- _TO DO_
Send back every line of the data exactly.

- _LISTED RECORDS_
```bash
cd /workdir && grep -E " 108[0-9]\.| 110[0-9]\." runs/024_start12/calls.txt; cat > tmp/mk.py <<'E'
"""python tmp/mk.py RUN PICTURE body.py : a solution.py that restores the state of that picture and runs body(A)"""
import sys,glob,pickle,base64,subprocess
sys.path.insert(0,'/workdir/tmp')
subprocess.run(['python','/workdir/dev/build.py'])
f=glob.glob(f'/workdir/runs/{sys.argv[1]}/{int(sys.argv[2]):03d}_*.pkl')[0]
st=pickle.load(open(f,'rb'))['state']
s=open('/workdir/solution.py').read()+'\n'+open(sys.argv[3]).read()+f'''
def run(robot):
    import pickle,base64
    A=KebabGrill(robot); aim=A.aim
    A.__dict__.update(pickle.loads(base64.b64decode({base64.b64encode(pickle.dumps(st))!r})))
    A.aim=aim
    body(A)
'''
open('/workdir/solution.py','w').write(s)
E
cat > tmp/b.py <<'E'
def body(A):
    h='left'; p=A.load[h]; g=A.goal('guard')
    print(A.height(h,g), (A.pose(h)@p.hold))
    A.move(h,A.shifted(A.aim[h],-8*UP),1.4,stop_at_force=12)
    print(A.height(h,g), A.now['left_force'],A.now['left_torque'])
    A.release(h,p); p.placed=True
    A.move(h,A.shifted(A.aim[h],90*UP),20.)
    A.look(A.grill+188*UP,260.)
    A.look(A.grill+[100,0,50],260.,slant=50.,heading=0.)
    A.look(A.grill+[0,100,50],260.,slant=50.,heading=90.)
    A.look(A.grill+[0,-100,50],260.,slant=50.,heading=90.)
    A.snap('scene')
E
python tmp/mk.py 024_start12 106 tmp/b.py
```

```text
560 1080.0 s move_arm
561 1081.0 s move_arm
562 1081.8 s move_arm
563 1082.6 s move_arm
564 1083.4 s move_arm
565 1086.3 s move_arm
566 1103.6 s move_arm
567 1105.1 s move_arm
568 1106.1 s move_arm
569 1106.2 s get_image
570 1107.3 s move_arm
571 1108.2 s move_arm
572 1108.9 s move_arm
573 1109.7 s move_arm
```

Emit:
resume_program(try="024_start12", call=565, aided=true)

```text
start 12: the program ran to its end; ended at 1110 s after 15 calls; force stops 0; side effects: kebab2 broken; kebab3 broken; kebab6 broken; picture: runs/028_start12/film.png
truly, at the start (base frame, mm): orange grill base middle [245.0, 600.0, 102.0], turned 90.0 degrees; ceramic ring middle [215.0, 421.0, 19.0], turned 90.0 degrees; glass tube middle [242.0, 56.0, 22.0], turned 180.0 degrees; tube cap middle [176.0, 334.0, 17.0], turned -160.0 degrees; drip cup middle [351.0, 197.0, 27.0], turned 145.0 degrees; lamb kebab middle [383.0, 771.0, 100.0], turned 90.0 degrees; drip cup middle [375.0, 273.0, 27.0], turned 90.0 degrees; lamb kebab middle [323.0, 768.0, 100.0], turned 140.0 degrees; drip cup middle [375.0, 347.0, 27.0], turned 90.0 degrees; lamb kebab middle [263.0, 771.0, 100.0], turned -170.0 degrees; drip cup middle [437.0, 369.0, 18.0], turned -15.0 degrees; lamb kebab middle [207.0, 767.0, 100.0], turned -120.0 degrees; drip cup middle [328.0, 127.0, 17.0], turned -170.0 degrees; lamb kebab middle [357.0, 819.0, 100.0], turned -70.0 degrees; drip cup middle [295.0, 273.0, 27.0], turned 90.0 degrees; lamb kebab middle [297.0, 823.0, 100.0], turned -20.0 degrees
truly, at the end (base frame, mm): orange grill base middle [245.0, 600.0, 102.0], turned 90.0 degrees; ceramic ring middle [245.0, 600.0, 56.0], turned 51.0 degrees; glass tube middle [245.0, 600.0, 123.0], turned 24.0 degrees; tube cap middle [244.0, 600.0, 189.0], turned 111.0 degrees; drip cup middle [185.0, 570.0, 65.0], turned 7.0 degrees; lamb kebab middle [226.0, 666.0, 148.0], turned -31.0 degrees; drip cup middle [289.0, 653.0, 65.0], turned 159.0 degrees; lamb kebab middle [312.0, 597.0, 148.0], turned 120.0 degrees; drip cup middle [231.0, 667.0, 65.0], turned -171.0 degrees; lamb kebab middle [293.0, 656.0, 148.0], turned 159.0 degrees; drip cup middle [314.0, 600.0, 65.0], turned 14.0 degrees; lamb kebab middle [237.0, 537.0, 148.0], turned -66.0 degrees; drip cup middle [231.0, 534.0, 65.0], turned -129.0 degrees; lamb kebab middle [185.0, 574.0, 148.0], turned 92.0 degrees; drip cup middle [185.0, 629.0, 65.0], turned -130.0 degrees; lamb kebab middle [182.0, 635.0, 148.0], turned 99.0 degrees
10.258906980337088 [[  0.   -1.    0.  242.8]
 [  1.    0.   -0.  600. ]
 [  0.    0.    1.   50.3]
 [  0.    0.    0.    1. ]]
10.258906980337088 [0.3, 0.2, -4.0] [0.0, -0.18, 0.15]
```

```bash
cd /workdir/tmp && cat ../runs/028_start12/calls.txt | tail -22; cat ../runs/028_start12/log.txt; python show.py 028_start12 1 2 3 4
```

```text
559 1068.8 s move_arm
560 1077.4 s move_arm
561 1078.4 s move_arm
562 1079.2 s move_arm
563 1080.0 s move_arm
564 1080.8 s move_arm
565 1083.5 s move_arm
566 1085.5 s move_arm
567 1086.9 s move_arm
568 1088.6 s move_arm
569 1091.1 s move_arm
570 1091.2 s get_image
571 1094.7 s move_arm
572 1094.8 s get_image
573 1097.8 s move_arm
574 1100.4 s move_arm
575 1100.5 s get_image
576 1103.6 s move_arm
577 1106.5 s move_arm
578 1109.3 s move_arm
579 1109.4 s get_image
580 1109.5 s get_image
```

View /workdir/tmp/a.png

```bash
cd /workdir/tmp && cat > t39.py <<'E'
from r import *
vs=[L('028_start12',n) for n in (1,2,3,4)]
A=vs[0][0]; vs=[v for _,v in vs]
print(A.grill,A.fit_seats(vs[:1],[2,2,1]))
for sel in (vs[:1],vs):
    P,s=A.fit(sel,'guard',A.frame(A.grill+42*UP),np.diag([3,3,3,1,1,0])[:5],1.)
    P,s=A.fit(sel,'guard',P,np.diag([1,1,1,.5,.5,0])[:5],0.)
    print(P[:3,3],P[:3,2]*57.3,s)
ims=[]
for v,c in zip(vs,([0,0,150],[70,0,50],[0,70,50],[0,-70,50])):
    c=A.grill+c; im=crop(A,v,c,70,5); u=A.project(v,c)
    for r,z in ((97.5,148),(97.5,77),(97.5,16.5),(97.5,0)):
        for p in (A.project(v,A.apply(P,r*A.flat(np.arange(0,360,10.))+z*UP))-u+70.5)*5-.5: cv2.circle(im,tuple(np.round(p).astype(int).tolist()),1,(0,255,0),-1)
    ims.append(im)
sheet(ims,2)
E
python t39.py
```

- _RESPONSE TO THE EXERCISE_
```bash
cd /workdir && grep -E " 108[0-9]\.| 110[0-9]\." runs/024_start12/calls.txt; cat > tmp/mk.py <<'E'
"""python tmp/mk.py RUN PICTURE body.py : a solution.py that restores the state of that picture and runs body(A)"""
import sys,glob,pickle,base64,subprocess
sys.path.insert(0,'/workdir/tmp')
subprocess.run(['python','/workdir/dev/build.py'])
f=glob.glob(f'/workdir/runs/{sys.argv[1]}/{int(sys.argv[2]):03d}_*.pkl')[0]
st=pickle.load(open(f,'rb'))['state']
s=open('/workdir/solution.py').read()+'\n'+open(sys.argv[3]).read()+f'''
def run(robot):
    import pickle,base64
    A=KebabGrill(robot); aim=A.aim
    A.__dict__.update(pickle.loads(base64.b64decode({base64.b64encode(pickle.dumps(st))!r})))
    A.aim=aim
    body(A)
'''
open('/workdir/solution.py','w').write(s)
E
cat > tmp/b.py <<'E'
def body(A):
    h='left'; p=A.load[h]; g=A.goal('guard')
    print(A.height(h,g), (A.pose(h)@p.hold))
    A.move(h,A.shifted(A.aim[h],-8*UP),1.4,stop_at_force=12)
    print(A.height(h,g), A.now['left_force'],A.now['left_torque'])
    A.release(h,p); p.placed=True
    A.move(h,A.shifted(A.aim[h],90*UP),20.)
    A.look(A.grill+188*UP,260.)
    A.look(A.grill+[100,0,50],260.,slant=50.,heading=0.)
    A.look(A.grill+[0,100,50],260.,slant=50.,heading=90.)
    A.look(A.grill+[0,-100,50],260.,slant=50.,heading=90.)
    A.snap('scene')
E
python tmp/mk.py 024_start12 106 tmp/b.py
```

```text
560 1080.0 s move_arm
561 1081.0 s move_arm
562 1081.8 s move_arm
563 1082.6 s move_arm
564 1083.4 s move_arm
565 1086.3 s move_arm
566 1103.6 s move_arm
567 1105.1 s move_arm
568 1106.1 s move_arm
569 1106.2 s get_image
570 1107.3 s move_arm
571 1108.2 s move_arm
572 1108.9 s move_arm
573 1109.7 s move_arm
```

Emit:
resume_program(try="024_start12", call=565, aided=true)

```text
start 12: the program ran to its end; ended at 1110 s after 15 calls; force stops 0; side effects: kebab2 broken; kebab3 broken; kebab6 broken; picture: runs/028_start12/film.png
truly, at the start (base frame, mm): orange grill base middle [245.0, 600.0, 102.0], turned 90.0 degrees; ceramic ring middle [215.0, 421.0, 19.0], turned 90.0 degrees; glass tube middle [242.0, 56.0, 22.0], turned 180.0 degrees; tube cap middle [176.0, 334.0, 17.0], turned -160.0 degrees; drip cup middle [351.0, 197.0, 27.0], turned 145.0 degrees; lamb kebab middle [383.0, 771.0, 100.0], turned 90.0 degrees; drip cup middle [375.0, 273.0, 27.0], turned 90.0 degrees; lamb kebab middle [323.0, 768.0, 100.0], turned 140.0 degrees; drip cup middle [375.0, 347.0, 27.0], turned 90.0 degrees; lamb kebab middle [263.0, 771.0, 100.0], turned -170.0 degrees; drip cup middle [437.0, 369.0, 18.0], turned -15.0 degrees; lamb kebab middle [207.0, 767.0, 100.0], turned -120.0 degrees; drip cup middle [328.0, 127.0, 17.0], turned -170.0 degrees; lamb kebab middle [357.0, 819.0, 100.0], turned -70.0 degrees; drip cup middle [295.0, 273.0, 27.0], turned 90.0 degrees; lamb kebab middle [297.0, 823.0, 100.0], turned -20.0 degrees
truly, at the end (base frame, mm): orange grill base middle [245.0, 600.0, 102.0], turned 90.0 degrees; ceramic ring middle [245.0, 600.0, 56.0], turned 51.0 degrees; glass tube middle [245.0, 600.0, 123.0], turned 24.0 degrees; tube cap middle [244.0, 600.0, 189.0], turned 111.0 degrees; drip cup middle [185.0, 570.0, 65.0], turned 7.0 degrees; lamb kebab middle [226.0, 666.0, 148.0], turned -31.0 degrees; drip cup middle [289.0, 653.0, 65.0], turned 159.0 degrees; lamb kebab middle [312.0, 597.0, 148.0], turned 120.0 degrees; drip cup middle [231.0, 667.0, 65.0], turned -171.0 degrees; lamb kebab middle [293.0, 656.0, 148.0], turned 159.0 degrees; drip cup middle [314.0, 600.0, 65.0], turned 14.0 degrees; lamb kebab middle [237.0, 537.0, 148.0], turned -66.0 degrees; drip cup middle [231.0, 534.0, 65.0], turned -129.0 degrees; lamb kebab middle [185.0, 574.0, 148.0], turned 92.0 degrees; drip cup middle [185.0, 629.0, 65.0], turned -130.0 degrees; lamb kebab middle [182.0, 635.0, 148.0], turned 99.0 degrees
10.258906980337088 [[  0.   -1.    0.  242.8]
 [  1.    0.   -0.  600. ]
 [  0.    0.    1.   50.3]
 [  0.    0.    0.    1. ]]
10.258906980337088 [0.3, 0.2, -4.0] [0.0, -0.18, 0.15]
```

```bash
cd /workdir/tmp && cat ../runs/028_start12/calls.txt | tail -22; cat ../runs/028_start12/log.txt; python show.py 028_start12 1 2 3 4
```

```text
559 1068.8 s move_arm
560 1077.4 s move_arm
561 1078.4 s move_arm
562 1079.2 s move_arm
563 1080.0 s move_arm
564 1080.8 s move_arm
565 1083.5 s move_arm
566 1085.5 s move_arm
567 1086.9 s move_arm
568 1088.6 s move_arm
569 1091.1 s move_arm
570 1091.2 s get_image
571 1094.7 s move_arm
572 1094.8 s get_image
573 1097.8 s move_arm
574 1100.4 s move_arm
575 1100.5 s get_image
576 1103.6 s move_arm
577 1106.5 s move_arm
578 1109.3 s move_arm
579 1109.4 s get_image
580 1109.5 s get_image
```

View /workdir/tmp/a.png

```bash
cd /workdir/tmp && cat > t39.py <<'E'
from r import *
vs=[L('028_start12',n) for n in (1,2,3,4)]
A=vs[0][0]; vs=[v for _,v in vs]
print(A.grill,A.fit_seats(vs[:1],[2,2,1]))
for sel in (vs[:1],vs):
    P,s=A.fit(sel,'guard',A.frame(A.grill+42*UP),np.diag([3,3,3,1,1,0])[:5],1.)
    P,s=A.fit(sel,'guard',P,np.diag([1,1,1,.5,.5,0])[:5],0.)
    print(P[:3,3],P[:3,2]*57.3,s)
ims=[]
for v,c in zip(vs,([0,0,150],[70,0,50],[0,70,50],[0,-70,50])):
    c=A.grill+c; im=crop(A,v,c,70,5); u=A.project(v,c)
    for r,z in ((97.5,148),(97.5,77),(97.5,16.5),(97.5,0)):
        for p in (A.project(v,A.apply(P,r*A.flat(np.arange(0,360,10.))+z*UP))-u+70.5)*5-.5: cv2.circle(im,tuple(np.round(p).astype(int).tolist()),1,(0,255,0),-1)
    ims.append(im)
sheet(ims,2)
E
python t39.py
```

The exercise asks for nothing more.